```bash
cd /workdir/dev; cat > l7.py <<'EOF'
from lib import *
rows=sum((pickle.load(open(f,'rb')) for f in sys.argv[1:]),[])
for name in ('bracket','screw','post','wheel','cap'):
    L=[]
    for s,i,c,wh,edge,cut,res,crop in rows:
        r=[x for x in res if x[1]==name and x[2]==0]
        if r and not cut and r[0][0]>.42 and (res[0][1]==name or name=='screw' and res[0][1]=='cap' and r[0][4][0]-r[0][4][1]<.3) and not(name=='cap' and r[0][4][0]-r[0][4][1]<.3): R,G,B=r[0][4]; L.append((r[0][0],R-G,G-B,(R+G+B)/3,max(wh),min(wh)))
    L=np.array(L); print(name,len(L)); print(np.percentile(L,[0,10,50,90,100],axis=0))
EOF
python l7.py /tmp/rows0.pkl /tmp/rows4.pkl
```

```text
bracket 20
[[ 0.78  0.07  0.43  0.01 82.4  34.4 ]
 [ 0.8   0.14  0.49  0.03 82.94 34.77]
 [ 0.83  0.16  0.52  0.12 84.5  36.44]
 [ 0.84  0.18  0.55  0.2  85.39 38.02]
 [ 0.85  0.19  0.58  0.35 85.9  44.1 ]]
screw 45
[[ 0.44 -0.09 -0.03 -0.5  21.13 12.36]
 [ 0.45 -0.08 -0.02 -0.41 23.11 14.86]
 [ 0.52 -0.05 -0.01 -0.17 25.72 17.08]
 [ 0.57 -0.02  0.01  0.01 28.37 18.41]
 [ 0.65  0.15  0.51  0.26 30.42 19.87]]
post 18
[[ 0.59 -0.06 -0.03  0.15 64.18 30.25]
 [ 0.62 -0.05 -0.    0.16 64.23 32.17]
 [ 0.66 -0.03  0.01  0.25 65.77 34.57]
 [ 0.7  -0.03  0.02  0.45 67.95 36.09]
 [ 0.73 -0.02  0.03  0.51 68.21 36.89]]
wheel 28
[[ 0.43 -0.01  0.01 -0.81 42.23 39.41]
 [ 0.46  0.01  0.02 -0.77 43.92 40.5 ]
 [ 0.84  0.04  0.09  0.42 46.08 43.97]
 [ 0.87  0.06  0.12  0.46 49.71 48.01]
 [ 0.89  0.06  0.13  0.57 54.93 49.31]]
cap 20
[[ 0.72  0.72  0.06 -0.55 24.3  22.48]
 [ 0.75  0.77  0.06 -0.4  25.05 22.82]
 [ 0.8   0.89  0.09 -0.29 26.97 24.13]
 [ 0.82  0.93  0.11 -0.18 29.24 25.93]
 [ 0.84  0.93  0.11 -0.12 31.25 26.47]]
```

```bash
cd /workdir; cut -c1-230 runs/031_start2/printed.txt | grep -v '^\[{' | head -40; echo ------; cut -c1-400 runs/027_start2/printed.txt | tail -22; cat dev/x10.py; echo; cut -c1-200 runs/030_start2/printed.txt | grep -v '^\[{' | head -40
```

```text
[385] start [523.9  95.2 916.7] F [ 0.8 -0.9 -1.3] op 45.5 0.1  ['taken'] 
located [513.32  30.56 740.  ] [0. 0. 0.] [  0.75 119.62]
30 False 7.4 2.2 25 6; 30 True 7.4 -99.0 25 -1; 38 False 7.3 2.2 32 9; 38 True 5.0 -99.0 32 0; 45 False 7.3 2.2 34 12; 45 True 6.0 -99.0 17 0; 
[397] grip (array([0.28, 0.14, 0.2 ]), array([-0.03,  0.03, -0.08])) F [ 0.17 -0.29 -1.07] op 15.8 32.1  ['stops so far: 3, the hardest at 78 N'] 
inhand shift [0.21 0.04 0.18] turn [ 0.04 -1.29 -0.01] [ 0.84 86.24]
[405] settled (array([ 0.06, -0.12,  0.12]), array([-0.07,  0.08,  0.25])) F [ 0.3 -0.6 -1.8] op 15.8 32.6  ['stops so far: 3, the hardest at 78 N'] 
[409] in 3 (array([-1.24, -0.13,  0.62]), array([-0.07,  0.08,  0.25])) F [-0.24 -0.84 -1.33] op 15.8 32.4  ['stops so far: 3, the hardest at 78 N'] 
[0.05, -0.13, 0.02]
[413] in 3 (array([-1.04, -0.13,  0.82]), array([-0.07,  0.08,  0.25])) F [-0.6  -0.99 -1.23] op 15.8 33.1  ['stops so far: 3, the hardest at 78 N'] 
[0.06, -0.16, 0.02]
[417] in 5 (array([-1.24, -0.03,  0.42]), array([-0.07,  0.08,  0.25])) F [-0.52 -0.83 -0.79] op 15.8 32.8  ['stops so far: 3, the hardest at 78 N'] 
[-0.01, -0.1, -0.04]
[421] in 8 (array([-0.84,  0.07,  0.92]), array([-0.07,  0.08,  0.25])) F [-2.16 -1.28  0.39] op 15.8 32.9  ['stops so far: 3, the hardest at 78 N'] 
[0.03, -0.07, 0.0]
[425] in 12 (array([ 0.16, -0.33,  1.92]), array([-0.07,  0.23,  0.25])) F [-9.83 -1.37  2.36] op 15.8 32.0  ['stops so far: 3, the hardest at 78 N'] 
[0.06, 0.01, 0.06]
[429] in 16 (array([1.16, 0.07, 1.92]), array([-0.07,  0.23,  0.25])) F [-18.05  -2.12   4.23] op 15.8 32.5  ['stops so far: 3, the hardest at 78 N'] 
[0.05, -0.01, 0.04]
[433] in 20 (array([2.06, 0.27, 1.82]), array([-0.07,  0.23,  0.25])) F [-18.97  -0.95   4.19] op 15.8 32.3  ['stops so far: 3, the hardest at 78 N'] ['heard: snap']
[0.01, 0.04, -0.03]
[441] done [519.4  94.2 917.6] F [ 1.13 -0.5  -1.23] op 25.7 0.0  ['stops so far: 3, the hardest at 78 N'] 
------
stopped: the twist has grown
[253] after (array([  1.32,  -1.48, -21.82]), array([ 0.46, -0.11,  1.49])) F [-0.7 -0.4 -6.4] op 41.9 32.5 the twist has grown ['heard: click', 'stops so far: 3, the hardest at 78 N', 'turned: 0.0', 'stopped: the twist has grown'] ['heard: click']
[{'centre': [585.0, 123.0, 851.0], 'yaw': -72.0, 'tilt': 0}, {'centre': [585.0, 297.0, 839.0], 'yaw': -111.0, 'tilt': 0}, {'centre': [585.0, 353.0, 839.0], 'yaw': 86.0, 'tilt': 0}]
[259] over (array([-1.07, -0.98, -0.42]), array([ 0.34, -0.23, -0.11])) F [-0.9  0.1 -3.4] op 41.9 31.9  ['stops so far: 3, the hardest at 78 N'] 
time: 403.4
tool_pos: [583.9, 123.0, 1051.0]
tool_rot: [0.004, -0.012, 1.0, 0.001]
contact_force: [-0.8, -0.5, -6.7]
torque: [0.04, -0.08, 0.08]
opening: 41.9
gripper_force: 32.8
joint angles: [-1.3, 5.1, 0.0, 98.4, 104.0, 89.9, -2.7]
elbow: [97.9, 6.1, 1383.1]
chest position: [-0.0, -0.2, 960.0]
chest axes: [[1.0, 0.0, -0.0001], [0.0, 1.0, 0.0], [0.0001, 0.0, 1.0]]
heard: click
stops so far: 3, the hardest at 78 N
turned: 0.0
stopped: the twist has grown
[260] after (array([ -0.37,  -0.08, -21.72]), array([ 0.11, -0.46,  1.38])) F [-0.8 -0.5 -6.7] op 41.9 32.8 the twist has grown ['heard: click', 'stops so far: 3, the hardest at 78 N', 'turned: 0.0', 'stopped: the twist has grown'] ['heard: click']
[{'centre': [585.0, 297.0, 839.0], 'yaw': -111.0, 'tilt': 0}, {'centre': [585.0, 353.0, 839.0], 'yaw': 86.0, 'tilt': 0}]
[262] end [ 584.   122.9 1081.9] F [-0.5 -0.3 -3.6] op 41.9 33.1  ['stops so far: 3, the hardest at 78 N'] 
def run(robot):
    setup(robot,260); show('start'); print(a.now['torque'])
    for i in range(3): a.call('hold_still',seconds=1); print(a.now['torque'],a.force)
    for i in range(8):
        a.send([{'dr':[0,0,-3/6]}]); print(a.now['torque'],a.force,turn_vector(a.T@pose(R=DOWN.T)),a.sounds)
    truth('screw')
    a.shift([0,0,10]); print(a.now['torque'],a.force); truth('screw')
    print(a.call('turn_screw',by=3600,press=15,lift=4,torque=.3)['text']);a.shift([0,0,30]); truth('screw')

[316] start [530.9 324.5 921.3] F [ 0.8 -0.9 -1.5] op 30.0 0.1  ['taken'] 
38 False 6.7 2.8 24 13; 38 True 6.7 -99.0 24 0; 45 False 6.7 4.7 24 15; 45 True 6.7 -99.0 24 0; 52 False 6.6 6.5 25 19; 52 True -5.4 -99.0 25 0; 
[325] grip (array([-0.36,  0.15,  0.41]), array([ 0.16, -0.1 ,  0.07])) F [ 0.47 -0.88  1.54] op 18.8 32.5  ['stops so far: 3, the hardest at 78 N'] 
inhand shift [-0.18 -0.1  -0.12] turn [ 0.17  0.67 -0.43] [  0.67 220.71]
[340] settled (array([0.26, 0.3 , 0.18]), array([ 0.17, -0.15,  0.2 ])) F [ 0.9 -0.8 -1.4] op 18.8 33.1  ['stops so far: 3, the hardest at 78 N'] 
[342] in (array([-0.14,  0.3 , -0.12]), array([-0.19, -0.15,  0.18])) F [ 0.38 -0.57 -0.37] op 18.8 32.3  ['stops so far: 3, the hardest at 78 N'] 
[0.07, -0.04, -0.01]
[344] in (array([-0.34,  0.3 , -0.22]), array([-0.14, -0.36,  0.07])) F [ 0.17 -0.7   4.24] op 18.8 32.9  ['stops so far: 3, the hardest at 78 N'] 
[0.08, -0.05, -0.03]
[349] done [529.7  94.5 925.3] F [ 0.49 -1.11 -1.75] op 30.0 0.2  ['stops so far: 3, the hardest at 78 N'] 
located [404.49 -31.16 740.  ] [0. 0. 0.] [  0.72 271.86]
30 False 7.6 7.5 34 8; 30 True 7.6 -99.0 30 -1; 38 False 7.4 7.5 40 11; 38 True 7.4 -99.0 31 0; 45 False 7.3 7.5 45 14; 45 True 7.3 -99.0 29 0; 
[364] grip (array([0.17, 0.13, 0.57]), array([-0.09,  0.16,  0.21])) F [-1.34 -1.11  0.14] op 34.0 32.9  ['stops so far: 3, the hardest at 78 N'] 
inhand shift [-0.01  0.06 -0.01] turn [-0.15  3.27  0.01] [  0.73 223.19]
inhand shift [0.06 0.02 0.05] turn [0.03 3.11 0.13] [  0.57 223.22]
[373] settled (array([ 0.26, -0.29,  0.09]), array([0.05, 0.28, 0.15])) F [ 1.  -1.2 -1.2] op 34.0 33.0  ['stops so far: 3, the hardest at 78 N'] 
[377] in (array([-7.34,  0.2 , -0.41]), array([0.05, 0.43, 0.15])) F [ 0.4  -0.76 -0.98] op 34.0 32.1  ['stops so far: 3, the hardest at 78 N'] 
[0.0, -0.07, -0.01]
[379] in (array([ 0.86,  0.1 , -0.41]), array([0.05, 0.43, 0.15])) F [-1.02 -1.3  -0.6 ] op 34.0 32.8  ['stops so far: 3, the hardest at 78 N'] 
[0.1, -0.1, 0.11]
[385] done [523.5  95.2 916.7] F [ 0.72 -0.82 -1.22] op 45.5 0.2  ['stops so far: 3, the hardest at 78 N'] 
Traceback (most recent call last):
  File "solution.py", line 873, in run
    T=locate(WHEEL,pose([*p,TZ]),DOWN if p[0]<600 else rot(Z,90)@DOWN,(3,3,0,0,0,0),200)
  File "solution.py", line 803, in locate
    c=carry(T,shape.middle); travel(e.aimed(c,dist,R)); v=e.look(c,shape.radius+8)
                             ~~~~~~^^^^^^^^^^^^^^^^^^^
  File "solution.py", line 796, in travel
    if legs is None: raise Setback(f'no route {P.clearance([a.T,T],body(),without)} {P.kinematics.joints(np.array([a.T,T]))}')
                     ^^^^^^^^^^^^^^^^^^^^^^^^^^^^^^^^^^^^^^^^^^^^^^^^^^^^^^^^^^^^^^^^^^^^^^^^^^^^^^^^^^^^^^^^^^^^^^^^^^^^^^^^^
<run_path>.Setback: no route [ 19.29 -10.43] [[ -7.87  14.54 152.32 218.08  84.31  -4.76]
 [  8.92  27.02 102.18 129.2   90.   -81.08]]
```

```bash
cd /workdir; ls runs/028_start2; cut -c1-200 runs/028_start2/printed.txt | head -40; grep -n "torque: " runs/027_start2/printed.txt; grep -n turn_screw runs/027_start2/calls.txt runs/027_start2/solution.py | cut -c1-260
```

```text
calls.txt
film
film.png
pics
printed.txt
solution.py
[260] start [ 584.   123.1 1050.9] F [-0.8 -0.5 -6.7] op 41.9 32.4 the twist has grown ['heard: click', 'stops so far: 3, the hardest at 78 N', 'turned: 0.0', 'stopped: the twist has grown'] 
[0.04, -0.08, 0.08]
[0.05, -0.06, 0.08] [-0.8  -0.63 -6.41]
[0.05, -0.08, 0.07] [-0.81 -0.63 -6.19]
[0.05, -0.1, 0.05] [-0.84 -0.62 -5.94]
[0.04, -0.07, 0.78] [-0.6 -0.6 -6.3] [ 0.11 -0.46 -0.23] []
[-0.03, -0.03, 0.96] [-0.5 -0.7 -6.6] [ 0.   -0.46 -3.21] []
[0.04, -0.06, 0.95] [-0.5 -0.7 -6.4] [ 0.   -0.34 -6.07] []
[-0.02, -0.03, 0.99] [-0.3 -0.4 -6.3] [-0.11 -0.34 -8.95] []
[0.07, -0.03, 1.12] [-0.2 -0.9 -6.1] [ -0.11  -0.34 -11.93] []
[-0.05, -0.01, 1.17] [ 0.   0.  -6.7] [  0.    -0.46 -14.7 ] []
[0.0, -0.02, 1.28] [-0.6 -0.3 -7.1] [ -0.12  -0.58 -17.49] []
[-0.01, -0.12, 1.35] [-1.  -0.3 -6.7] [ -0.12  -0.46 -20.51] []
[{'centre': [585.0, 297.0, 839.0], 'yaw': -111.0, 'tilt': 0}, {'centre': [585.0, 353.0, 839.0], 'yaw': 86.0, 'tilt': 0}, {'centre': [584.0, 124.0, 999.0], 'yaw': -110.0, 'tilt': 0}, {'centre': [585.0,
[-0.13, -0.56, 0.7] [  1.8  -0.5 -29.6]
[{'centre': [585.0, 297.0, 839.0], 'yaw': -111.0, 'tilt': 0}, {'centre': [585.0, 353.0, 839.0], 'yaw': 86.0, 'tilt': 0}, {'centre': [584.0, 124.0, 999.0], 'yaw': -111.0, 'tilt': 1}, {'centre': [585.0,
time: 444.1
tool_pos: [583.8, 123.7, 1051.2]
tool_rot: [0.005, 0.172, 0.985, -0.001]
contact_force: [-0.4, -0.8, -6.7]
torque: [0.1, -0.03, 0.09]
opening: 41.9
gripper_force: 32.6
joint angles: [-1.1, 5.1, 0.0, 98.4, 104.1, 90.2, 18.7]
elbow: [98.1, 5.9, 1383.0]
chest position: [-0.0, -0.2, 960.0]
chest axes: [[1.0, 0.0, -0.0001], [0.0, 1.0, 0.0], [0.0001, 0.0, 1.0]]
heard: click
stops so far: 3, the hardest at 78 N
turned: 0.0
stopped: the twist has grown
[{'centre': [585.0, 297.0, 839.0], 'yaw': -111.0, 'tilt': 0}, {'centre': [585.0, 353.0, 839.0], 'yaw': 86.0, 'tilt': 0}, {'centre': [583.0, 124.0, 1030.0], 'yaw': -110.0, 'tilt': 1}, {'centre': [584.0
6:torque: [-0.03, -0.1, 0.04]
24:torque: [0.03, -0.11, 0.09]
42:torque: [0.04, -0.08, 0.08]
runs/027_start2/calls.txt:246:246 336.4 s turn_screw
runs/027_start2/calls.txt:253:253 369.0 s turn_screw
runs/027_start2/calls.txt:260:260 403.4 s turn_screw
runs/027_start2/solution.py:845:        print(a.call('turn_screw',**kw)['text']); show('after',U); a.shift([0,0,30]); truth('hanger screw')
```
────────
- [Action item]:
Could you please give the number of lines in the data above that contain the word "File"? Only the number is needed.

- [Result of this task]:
3